Eine Detektei aus Hessen übernahm für Supermärkte die Überwachung der Verkaufsräume und setzte hierfür keine Arbeitnehmer ein, sondern (nach ihrer Ansicht) selbständige Detektive, die ihre Leistungen stundenweise abrechneten und für die keine Sozialabgaben abgeführt wurden. Nach einer Betriebsprüfung verlangte die DRV insgesamt 65.000 EUR an Kranken-, Pflege-, Renten und Arbeitslosenversicherungsbeiträgen. Der Inhaber wehrte sich gegen den Bescheid mit dem Argument, dass er die Aufträge an die selbständigen Detektive weiterreiche und lediglich als Ansprechpartner zur Verfügung stünde. Diese Ansicht teilte weder das Sozialgericht noch das Landessozialgericht in der Berufungsinstanz. 

Da formal offenbar kein Arbeitsverhältnis vorlag, musste die Natur des Dienstvertrags durch eine Wertung des Gerichts erfolgen. Zur Abgrenzung werden dabei unterschiedliche Gesichtspunkte herangezogen, die im Wesentlichen auf den Grad der Eingliederung in den Betrieb oder den Grad der wirtschaftlichen Abhängigkeit des Beschäftigten abstellen. Anhand der Kriterien wird dann bewertet, ob ein Beschäftigter Arbeitnehmer (dann sozialversicherungspflichtig) oder ein freier Mitarbeiter (dann nicht sozialversicherungspflichtig) ist. 

Vorliegend sprach nach den bekannt gegebenen Umständen alles für eine Eingliederung der Mitarbeiter in den Betrieb und damit für eine Arbeitnehmerstellung. Die Detektei berechnete für den Einsatz gegenüber den Kunden einen Betrag von 15.50 EUR/Stunde, während lediglich zwischen 8,00 EUR und 11,50 EUR an die Detektive gezahlt wurden. Außerdem traten die Detektive nach außen hin im Namen der Detektei auf und waren den Weisungen der Detektei unterworfen.

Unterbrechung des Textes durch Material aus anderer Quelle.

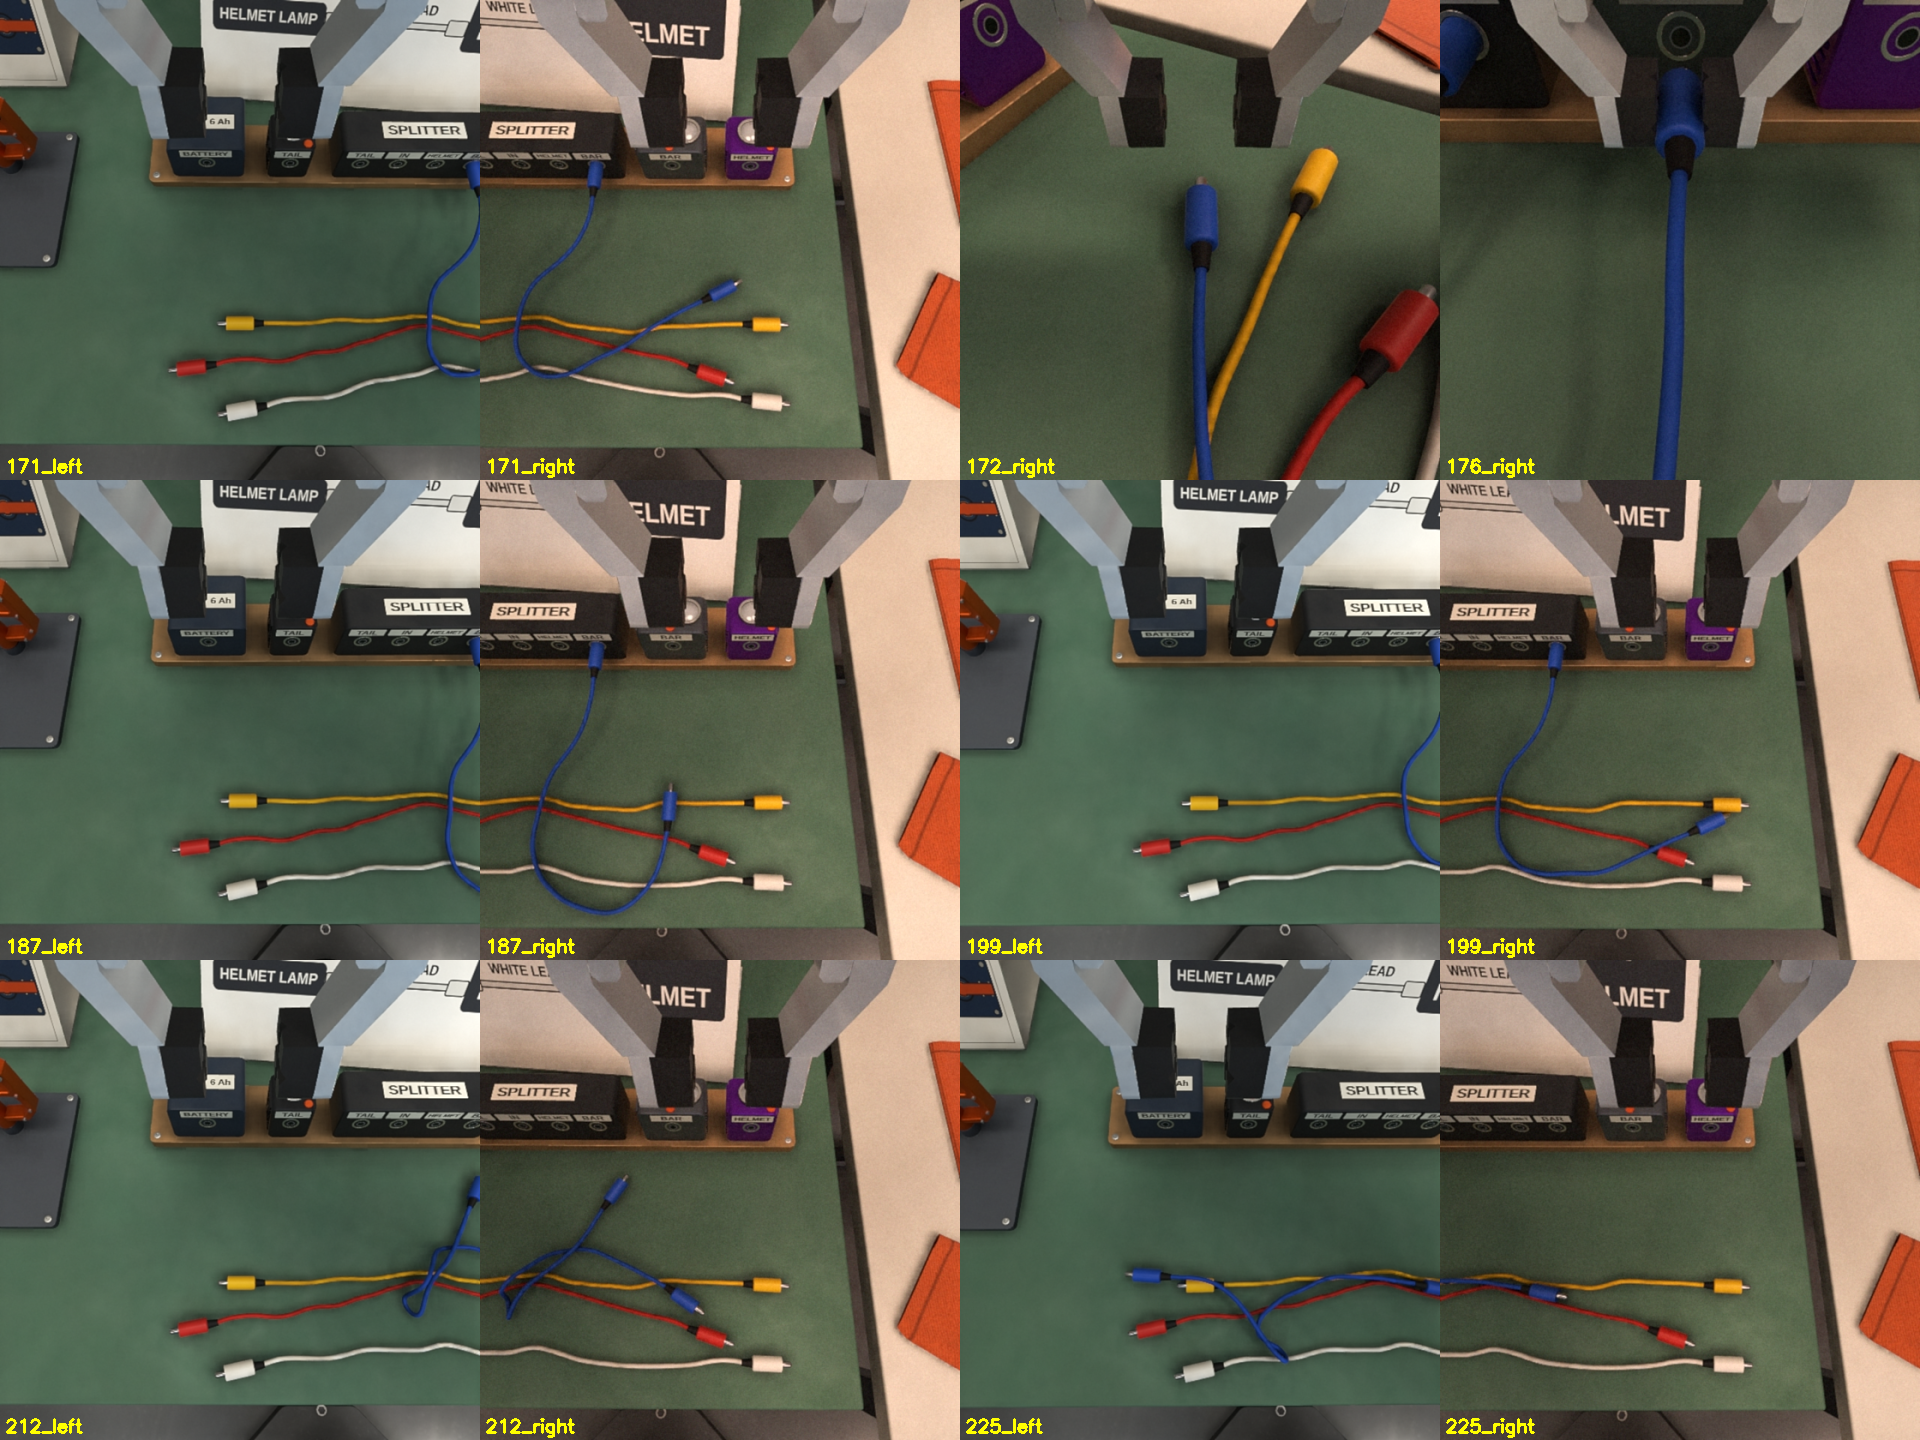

Der vorliegende Fall ist in gewisser Hinsicht symptomatisch. Angesichts der dargestellten Struktur des Betriebs war naheliegend, dass die Beschäftigten als Arbeitnehmer eingestuft werden würden. Die nach Außen kommunizierte anderweitige Einordnung diente lediglich dazu, dem Arbeitgeber den Arbeitgeberanteil an den Sozialabgaben zu zahlen, die dann (teilweise) von den Arbeitnehmern aus ihrer Vergütung beglichen werden mussten. 

Unabhängig davon, ob dies konkret strafrechtliche Konsequenzen hat – es wird nicht immer konsequent verfolgt – erfolgt eine Sanktionierung jedoch auf monetärer Ebene. Grundsätzlich ist der Arbeitgeber verpflichtet, die Arbeitnehmer- und Arbeitgeberanteile abzuführen, kann dafür aber die Arbeitnehmeranteile vom Lohn/Gehalt abziehen und muss nur das Nettogehalt auszahlen. Faktisch hat er jedoch Lohn/Gehalt vollständig ausgezahlt, wovon der Arbeitnehmer die von ihm als vermeintlich Selbständigen geschuldeten Abgaben gezahlt hat. 

Nach Feststellung der abhängigen Beschäftigung kann nun der Arbeitnehmer unter Umständen die von ihm gezahlten Beiträge von den Sozialversicherungsträgern zurückfordern (da es hierfür keine Rechtsgrundlage gab), der Arbeitgeber muss jedoch die vollen Arbeitnehmer- und Arbeitgeberanteile zahlen. 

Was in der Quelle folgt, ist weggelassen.